I’m very curious about your opinion on losing your virginity, perhaps in a strange place. How about in a MERT room? Would you recommend that?
Well, this question is a mouthful (no pun intended, you vulgar child), but when it comes to losing your virginity, it really is a personal choice of where, when and with whom. More and more people are realizing that virginity isn’t the whole badge of honor that our grandmothers wore. To be frank, most people have sex in college, but that being said, if you aren’t ready to have sex you really shouldn’t… in a MERT room or anywhere else for that matter.

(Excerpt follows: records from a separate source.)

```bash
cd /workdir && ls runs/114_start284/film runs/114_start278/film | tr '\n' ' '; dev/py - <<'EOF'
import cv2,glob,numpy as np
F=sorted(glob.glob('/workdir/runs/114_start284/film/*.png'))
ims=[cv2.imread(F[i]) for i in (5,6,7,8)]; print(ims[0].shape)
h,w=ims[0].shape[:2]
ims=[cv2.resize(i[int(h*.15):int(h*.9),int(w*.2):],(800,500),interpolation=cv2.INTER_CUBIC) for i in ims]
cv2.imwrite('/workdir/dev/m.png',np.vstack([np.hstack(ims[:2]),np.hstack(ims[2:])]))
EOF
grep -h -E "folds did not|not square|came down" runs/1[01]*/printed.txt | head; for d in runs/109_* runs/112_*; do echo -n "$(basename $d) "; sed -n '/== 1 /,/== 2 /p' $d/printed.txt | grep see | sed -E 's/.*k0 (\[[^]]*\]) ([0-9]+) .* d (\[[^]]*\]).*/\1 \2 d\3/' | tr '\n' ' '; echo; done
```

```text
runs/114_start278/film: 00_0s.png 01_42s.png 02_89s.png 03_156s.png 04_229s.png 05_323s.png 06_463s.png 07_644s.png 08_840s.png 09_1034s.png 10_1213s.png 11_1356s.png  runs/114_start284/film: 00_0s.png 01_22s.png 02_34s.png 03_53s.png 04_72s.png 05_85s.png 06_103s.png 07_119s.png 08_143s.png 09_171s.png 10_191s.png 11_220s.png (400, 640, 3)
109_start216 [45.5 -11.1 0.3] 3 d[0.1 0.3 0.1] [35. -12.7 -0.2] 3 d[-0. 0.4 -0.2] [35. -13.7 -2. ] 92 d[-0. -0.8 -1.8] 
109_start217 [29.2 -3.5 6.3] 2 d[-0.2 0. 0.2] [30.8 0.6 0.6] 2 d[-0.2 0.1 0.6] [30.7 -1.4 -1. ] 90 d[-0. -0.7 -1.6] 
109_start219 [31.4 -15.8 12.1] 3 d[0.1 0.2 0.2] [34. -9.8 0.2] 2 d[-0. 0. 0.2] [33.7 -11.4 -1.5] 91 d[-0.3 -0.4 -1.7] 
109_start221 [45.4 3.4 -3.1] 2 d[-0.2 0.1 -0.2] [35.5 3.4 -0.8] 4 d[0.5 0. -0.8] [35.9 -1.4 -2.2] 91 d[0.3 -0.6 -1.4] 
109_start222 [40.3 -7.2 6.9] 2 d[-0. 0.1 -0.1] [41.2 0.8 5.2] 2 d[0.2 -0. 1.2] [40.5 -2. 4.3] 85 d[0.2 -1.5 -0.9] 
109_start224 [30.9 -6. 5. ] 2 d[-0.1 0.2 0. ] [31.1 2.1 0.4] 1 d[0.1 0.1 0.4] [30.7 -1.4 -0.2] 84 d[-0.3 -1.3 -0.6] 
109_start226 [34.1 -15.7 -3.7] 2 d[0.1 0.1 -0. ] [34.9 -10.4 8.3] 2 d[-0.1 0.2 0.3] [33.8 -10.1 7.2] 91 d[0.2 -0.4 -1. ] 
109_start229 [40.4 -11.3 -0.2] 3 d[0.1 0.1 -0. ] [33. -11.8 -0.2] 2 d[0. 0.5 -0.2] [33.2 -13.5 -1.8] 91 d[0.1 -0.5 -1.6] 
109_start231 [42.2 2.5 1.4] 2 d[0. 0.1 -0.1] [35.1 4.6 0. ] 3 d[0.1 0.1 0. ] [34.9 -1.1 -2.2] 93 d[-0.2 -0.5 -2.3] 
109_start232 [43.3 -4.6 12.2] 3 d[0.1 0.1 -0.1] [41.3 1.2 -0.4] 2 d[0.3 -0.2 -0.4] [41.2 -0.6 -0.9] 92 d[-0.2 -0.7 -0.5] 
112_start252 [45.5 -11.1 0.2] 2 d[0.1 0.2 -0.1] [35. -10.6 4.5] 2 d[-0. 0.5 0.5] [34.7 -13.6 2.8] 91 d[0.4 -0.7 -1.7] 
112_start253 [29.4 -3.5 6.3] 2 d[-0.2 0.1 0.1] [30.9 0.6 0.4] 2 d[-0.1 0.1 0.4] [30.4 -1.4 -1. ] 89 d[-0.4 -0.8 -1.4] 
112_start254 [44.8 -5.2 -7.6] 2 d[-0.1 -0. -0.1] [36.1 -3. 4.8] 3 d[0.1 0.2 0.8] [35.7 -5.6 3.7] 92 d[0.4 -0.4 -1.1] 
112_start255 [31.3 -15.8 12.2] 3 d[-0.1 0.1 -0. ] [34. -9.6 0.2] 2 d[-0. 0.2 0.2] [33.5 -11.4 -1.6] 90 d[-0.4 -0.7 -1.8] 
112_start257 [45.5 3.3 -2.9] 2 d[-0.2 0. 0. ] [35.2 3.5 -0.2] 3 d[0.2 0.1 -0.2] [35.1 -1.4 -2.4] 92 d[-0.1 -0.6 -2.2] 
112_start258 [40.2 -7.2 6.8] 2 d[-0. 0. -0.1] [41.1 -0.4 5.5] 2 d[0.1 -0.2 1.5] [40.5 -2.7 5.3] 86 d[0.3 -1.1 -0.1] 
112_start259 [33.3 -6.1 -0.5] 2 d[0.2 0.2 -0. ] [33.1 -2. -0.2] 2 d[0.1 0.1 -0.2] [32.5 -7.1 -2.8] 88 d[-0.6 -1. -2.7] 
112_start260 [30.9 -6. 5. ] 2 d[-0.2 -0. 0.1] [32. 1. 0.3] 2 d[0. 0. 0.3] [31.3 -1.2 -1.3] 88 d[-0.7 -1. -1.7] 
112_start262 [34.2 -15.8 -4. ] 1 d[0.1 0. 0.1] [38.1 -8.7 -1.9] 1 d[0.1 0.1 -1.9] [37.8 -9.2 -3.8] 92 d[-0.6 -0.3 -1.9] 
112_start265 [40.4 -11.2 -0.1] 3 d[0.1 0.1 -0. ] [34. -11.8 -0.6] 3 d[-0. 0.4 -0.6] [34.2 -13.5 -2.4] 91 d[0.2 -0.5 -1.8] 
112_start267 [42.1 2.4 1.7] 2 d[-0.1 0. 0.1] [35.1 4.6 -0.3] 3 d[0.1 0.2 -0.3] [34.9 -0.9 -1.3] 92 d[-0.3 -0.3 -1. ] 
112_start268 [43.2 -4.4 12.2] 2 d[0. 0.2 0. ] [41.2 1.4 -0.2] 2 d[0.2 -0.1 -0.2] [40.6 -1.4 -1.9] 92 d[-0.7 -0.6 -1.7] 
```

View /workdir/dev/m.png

If you really know that you are ready and willing, Miss Cassandra urges you to move ahead. But you should realize one thing. Losing your virginity, even if you and your partner know and trust each other, can be rather tense. There are a ton of entangled limbs, maybe a little blood, unpleasant noises and pain. This might be exacerbated by being in a somewhat public space. If having sex in the MERT room is a fetish of yours, we are not one to judge, but maybe save it for the second or third time. Of course, make sure the area is clear before you go ahead. It would be rather humiliating to be caught tangled up among the stethoscopes.
I kind of like this guy I know, but I can’t tell if he’s gay too or just being nice to me. How do you tell if someone’s gay?
Ah, the Gay Dance. I know it well. Two guys catch each other’s eyes at a party and quickly look away. Maybe their hands graze for a second too long. But nevertheless, there’s always the question, “Is this guy into me? Is he even into other guys?” The added nuance of having to figure out a person’s sexuality sometimes makes gay hookups infinitely more complicated than straight ones.
There are a few tricks Miss Cassandra uses. If you’re a primo Facebook stalker, check out his Interested In section. If it says “men,” you’ve struck paydirt. But even if it’s blank and you’ve already had your suspicions, that’s oftentimes a pretty direct hint that he’s not getting it up for the big V. Personally, I like to quote “Mean Girls” and see how he reacts. If he quotes along with you, he’s a keeper.
All joking aside (and those were jokes—Miss Cassandra would never stereotype all gay men as “Mean Girls” lovers), the best solution is to just politely ask him. Ninety percent of the time you’ll just get a direct “yes” or “no.” You may get a guy who suddenly acts offended or uncomfortable at this question. In this case it’s best to just quickly apologize, although you probably have your answer now anyway.